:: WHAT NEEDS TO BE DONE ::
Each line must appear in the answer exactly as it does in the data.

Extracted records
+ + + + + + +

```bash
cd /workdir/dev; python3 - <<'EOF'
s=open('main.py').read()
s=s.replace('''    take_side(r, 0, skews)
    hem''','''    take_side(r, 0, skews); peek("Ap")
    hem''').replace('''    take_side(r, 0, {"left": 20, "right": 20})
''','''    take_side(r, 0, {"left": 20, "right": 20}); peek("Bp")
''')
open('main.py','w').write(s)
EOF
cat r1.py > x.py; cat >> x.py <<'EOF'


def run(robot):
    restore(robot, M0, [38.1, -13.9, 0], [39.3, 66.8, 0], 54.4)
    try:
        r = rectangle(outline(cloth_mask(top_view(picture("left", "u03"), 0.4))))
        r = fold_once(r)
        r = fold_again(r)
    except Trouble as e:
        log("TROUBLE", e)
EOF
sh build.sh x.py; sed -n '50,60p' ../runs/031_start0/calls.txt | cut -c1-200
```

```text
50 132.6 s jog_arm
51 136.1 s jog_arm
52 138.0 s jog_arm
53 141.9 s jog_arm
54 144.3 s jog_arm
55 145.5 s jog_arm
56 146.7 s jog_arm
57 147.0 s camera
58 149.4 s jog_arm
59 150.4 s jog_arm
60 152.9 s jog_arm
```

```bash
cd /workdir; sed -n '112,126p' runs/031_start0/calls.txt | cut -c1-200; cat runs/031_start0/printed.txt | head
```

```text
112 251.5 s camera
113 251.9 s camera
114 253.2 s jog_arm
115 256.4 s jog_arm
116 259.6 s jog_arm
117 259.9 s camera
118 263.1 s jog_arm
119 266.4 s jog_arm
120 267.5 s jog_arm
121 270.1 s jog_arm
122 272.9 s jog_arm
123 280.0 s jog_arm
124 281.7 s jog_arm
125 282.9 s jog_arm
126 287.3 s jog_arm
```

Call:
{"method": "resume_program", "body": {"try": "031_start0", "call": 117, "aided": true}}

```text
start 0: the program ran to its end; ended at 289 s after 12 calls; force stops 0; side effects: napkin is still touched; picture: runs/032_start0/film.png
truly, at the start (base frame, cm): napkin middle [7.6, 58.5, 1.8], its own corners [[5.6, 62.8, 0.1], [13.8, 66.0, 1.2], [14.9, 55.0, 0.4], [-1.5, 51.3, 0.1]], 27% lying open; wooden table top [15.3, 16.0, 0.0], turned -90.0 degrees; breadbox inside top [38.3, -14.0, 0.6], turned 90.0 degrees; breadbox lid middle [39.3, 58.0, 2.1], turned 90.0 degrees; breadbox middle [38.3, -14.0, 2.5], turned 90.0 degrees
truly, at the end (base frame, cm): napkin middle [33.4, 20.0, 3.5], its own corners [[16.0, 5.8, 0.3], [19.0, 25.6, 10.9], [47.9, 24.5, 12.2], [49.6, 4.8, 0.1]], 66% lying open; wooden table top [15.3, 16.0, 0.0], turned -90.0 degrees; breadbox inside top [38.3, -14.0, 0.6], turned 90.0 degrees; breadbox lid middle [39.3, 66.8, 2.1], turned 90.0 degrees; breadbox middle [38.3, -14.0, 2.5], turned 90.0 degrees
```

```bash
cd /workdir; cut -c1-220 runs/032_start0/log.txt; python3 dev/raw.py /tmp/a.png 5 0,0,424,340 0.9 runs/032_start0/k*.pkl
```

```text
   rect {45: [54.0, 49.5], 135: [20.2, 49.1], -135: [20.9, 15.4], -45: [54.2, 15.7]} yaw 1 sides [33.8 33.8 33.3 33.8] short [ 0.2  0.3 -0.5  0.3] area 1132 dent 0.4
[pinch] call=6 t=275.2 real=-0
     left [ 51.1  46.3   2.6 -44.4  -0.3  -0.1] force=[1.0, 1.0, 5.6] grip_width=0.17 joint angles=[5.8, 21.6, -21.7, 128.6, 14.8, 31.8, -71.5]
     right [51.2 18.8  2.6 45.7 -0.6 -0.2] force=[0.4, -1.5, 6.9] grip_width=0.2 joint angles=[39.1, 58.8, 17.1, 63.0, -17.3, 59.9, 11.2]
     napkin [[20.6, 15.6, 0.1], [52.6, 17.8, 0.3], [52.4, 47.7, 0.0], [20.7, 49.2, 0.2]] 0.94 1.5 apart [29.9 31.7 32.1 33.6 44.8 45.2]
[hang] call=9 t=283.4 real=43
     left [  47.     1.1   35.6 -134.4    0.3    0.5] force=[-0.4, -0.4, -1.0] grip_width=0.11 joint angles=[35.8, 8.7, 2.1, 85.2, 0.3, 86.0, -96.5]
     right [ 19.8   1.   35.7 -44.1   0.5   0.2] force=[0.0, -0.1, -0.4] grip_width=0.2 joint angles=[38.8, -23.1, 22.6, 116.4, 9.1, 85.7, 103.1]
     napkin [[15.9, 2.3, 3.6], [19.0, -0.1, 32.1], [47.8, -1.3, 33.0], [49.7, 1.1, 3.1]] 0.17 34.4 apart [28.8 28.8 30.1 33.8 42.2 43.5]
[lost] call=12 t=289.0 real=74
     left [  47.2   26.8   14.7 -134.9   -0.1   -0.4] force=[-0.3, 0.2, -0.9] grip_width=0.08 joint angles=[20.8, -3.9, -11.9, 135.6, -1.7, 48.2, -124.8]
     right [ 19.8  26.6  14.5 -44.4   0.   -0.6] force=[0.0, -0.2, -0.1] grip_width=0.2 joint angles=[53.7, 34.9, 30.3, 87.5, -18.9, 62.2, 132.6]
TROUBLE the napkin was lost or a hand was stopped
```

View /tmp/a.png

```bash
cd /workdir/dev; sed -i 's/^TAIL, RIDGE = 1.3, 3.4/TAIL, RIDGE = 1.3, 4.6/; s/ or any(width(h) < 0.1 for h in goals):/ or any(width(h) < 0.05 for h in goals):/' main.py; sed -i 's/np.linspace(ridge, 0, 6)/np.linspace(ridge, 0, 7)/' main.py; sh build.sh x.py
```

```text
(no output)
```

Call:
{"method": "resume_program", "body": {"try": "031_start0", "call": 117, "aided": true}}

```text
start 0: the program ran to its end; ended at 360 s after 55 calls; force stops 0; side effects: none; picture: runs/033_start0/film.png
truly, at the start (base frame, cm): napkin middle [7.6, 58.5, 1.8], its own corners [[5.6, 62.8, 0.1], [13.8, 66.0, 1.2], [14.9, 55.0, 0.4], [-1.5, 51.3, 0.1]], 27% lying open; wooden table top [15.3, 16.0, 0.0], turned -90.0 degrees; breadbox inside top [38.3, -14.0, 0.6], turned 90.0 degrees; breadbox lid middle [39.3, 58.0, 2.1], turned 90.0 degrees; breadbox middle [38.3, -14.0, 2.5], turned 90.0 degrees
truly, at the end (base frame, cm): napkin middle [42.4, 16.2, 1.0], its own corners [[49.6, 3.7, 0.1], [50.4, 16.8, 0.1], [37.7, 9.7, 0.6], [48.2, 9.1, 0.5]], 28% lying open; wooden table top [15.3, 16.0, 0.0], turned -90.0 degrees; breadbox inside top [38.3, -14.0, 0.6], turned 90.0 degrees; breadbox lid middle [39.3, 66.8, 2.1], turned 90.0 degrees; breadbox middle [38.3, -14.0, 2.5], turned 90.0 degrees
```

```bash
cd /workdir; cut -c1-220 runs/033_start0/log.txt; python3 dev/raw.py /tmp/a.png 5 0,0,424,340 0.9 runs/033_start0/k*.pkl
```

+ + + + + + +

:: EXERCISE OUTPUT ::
```bash
cd /workdir/dev; python3 - <<'EOF'
s=open('main.py').read()
s=s.replace('''    take_side(r, 0, skews)
    hem''','''    take_side(r, 0, skews); peek("Ap")
    hem''').replace('''    take_side(r, 0, {"left": 20, "right": 20})
''','''    take_side(r, 0, {"left": 20, "right": 20}); peek("Bp")
''')
open('main.py','w').write(s)
EOF
cat r1.py > x.py; cat >> x.py <<'EOF'


def run(robot):
    restore(robot, M0, [38.1, -13.9, 0], [39.3, 66.8, 0], 54.4)
    try:
        r = rectangle(outline(cloth_mask(top_view(picture("left", "u03"), 0.4))))
        r = fold_once(r)
        r = fold_again(r)
    except Trouble as e:
        log("TROUBLE", e)
EOF
sh build.sh x.py; sed -n '50,60p' ../runs/031_start0/calls.txt | cut -c1-200
```

```text
50 132.6 s jog_arm
51 136.1 s jog_arm
52 138.0 s jog_arm
53 141.9 s jog_arm
54 144.3 s jog_arm
55 145.5 s jog_arm
56 146.7 s jog_arm
57 147.0 s camera
58 149.4 s jog_arm
59 150.4 s jog_arm
60 152.9 s jog_arm
```

```bash
cd /workdir; sed -n '112,126p' runs/031_start0/calls.txt | cut -c1-200; cat runs/031_start0/printed.txt | head
```

```text
112 251.5 s camera
113 251.9 s camera
114 253.2 s jog_arm
115 256.4 s jog_arm
116 259.6 s jog_arm
117 259.9 s camera
118 263.1 s jog_arm
119 266.4 s jog_arm
120 267.5 s jog_arm
121 270.1 s jog_arm
122 272.9 s jog_arm
123 280.0 s jog_arm
124 281.7 s jog_arm
125 282.9 s jog_arm
126 287.3 s jog_arm
```

Call:
{"method": "resume_program", "body": {"try": "031_start0", "call": 117, "aided": true}}

```text
start 0: the program ran to its end; ended at 289 s after 12 calls; force stops 0; side effects: napkin is still touched; picture: runs/032_start0/film.png
truly, at the start (base frame, cm): napkin middle [7.6, 58.5, 1.8], its own corners [[5.6, 62.8, 0.1], [13.8, 66.0, 1.2], [14.9, 55.0, 0.4], [-1.5, 51.3, 0.1]], 27% lying open; wooden table top [15.3, 16.0, 0.0], turned -90.0 degrees; breadbox inside top [38.3, -14.0, 0.6], turned 90.0 degrees; breadbox lid middle [39.3, 58.0, 2.1], turned 90.0 degrees; breadbox middle [38.3, -14.0, 2.5], turned 90.0 degrees
truly, at the end (base frame, cm): napkin middle [33.4, 20.0, 3.5], its own corners [[16.0, 5.8, 0.3], [19.0, 25.6, 10.9], [47.9, 24.5, 12.2], [49.6, 4.8, 0.1]], 66% lying open; wooden table top [15.3, 16.0, 0.0], turned -90.0 degrees; breadbox inside top [38.3, -14.0, 0.6], turned 90.0 degrees; breadbox lid middle [39.3, 66.8, 2.1], turned 90.0 degrees; breadbox middle [38.3, -14.0, 2.5], turned 90.0 degrees
```

```bash
cd /workdir; cut -c1-220 runs/032_start0/log.txt; python3 dev/raw.py /tmp/a.png 5 0,0,424,340 0.9 runs/032_start0/k*.pkl
```

```text
   rect {45: [54.0, 49.5], 135: [20.2, 49.1], -135: [20.9, 15.4], -45: [54.2, 15.7]} yaw 1 sides [33.8 33.8 33.3 33.8] short [ 0.2  0.3 -0.5  0.3] area 1132 dent 0.4
[pinch] call=6 t=275.2 real=-0
     left [ 51.1  46.3   2.6 -44.4  -0.3  -0.1] force=[1.0, 1.0, 5.6] grip_width=0.17 joint angles=[5.8, 21.6, -21.7, 128.6, 14.8, 31.8, -71.5]
     right [51.2 18.8  2.6 45.7 -0.6 -0.2] force=[0.4, -1.5, 6.9] grip_width=0.2 joint angles=[39.1, 58.8, 17.1, 63.0, -17.3, 59.9, 11.2]
     napkin [[20.6, 15.6, 0.1], [52.6, 17.8, 0.3], [52.4, 47.7, 0.0], [20.7, 49.2, 0.2]] 0.94 1.5 apart [29.9 31.7 32.1 33.6 44.8 45.2]
[hang] call=9 t=283.4 real=43
     left [  47.     1.1   35.6 -134.4    0.3    0.5] force=[-0.4, -0.4, -1.0] grip_width=0.11 joint angles=[35.8, 8.7, 2.1, 85.2, 0.3, 86.0, -96.5]
     right [ 19.8   1.   35.7 -44.1   0.5   0.2] force=[0.0, -0.1, -0.4] grip_width=0.2 joint angles=[38.8, -23.1, 22.6, 116.4, 9.1, 85.7, 103.1]
     napkin [[15.9, 2.3, 3.6], [19.0, -0.1, 32.1], [47.8, -1.3, 33.0], [49.7, 1.1, 3.1]] 0.17 34.4 apart [28.8 28.8 30.1 33.8 42.2 43.5]
[lost] call=12 t=289.0 real=74
     left [  47.2   26.8   14.7 -134.9   -0.1   -0.4] force=[-0.3, 0.2, -0.9] grip_width=0.08 joint angles=[20.8, -3.9, -11.9, 135.6, -1.7, 48.2, -124.8]
     right [ 19.8  26.6  14.5 -44.4   0.   -0.6] force=[0.0, -0.2, -0.1] grip_width=0.2 joint angles=[53.7, 34.9, 30.3, 87.5, -18.9, 62.2, 132.6]
TROUBLE the napkin was lost or a hand was stopped
```

View /tmp/a.png

```bash
cd /workdir/dev; sed -i 's/^TAIL, RIDGE = 1.3, 3.4/TAIL, RIDGE = 1.3, 4.6/; s/ or any(width(h) < 0.1 for h in goals):/ or any(width(h) < 0.05 for h in goals):/' main.py; sed -i 's/np.linspace(ridge, 0, 6)/np.linspace(ridge, 0, 7)/' main.py; sh build.sh x.py
```

```text
(no output)
```

Call:
{"method": "resume_program", "body": {"try": "031_start0", "call": 117, "aided": true}}

```text
start 0: the program ran to its end; ended at 360 s after 55 calls; force stops 0; side effects: none; picture: runs/033_start0/film.png
truly, at the start (base frame, cm): napkin middle [7.6, 58.5, 1.8], its own corners [[5.6, 62.8, 0.1], [13.8, 66.0, 1.2], [14.9, 55.0, 0.4], [-1.5, 51.3, 0.1]], 27% lying open; wooden table top [15.3, 16.0, 0.0], turned -90.0 degrees; breadbox inside top [38.3, -14.0, 0.6], turned 90.0 degrees; breadbox lid middle [39.3, 58.0, 2.1], turned 90.0 degrees; breadbox middle [38.3, -14.0, 2.5], turned 90.0 degrees
truly, at the end (base frame, cm): napkin middle [42.4, 16.2, 1.0], its own corners [[49.6, 3.7, 0.1], [50.4, 16.8, 0.1], [37.7, 9.7, 0.6], [48.2, 9.1, 0.5]], 28% lying open; wooden table top [15.3, 16.0, 0.0], turned -90.0 degrees; breadbox inside top [38.3, -14.0, 0.6], turned 90.0 degrees; breadbox lid middle [39.3, 66.8, 2.1], turned 90.0 degrees; breadbox middle [38.3, -14.0, 2.5], turned 90.0 degrees
```

```bash
cd /workdir; cut -c1-220 runs/033_start0/log.txt; python3 dev/raw.py /tmp/a.png 5 0,0,424,340 0.9 runs/033_start0/k*.pkl
```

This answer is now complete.